Entered service to late to see any real action in Europe, but was put to good use in Okinawa.
No one has been as big the believers in guns as the Russians!
They just pounded the Germans all the way to Berlin, then pounded Berlin into rubble.
Tough to escape guns. They can really rain on yer parade, and they don't need to stop or fly away like the bombers.
IIRC, American brains invented the modern air burst. Ouch.
 
Bully---Yeah, The Red Army was into cannon big time. But our guns in WW II were used the most effectively. During the war we invented the proximity fuse which burst the shell when it was near an aircraft, greatly increasing the effectiveness of our naval flak in the Pacific, did well against the V-1 attacks against England too. Later in the war this fuse was used with land artillery to fire air-bursts against the Germans.
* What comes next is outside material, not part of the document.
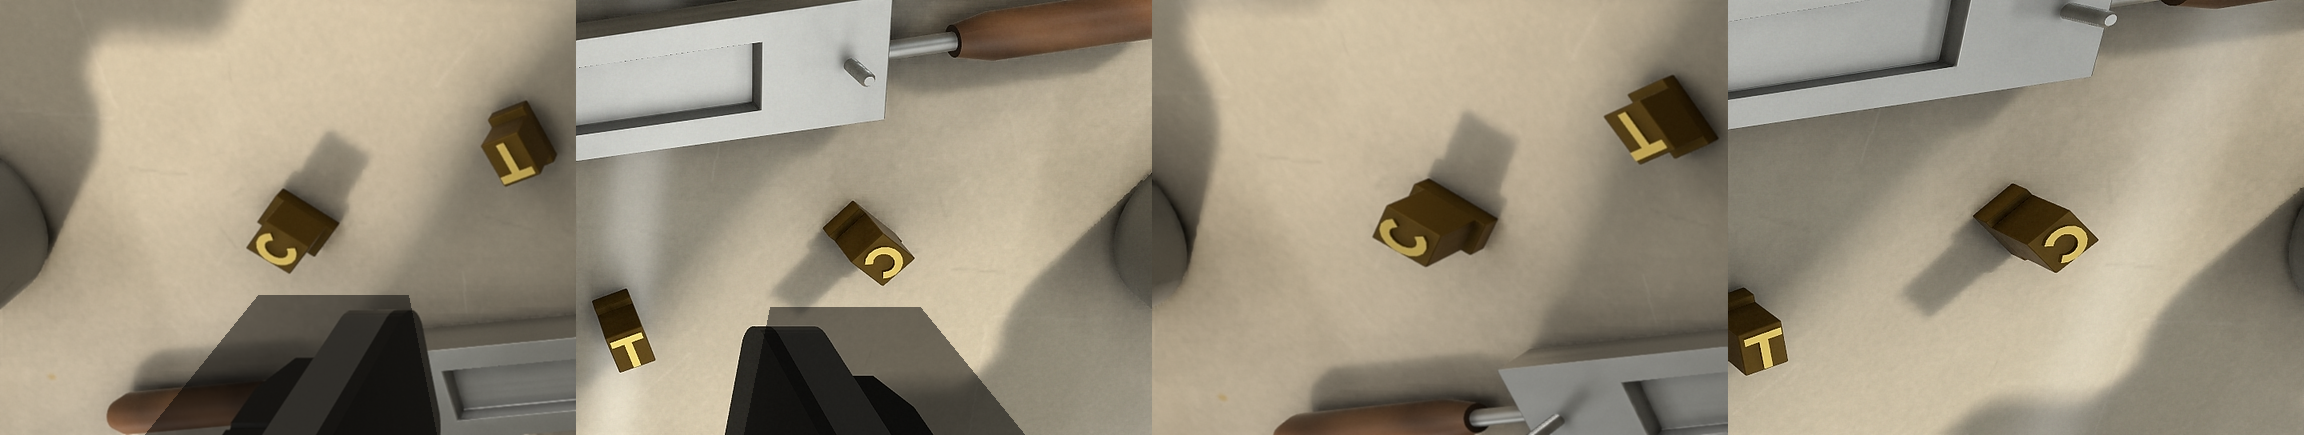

John Hilliard, the big engineering Kahuna at Altec, worked on the magnetic submarine detection system that helped bag many U-Boats. His work on this got him interested in the ways the new Alnico magnets could be used with speakers. In 1945 Altec went from field-coils to permanent Alnico magnets. How's that for sliding back on topic?


www.chicagohornspeakerclub.org
 
John Camille was a Phantom driver in SE Asia and was in on the project that Texas Intruments had for smart bombs, and he is the father of the parafeed circuit that Bottlehead uses.
One of my best speakers is a Knight triax and it like Stromerg Carlson speakers I own were built by the submarine builders General Dynamics.
War in the 20th cetury was responible for most of the R&D that developed into our audio toys. Especially if you consider the space race as a war effort (and you should).
 
I'll take arty over a 130 gunship orbiting overhead for 3-4 hours at a time, shelling you with all kinds of ordinance. Little more accurate than arty. Climb a few thousand feet, hit the tanker, and back down for a few more hours of fun in the sun.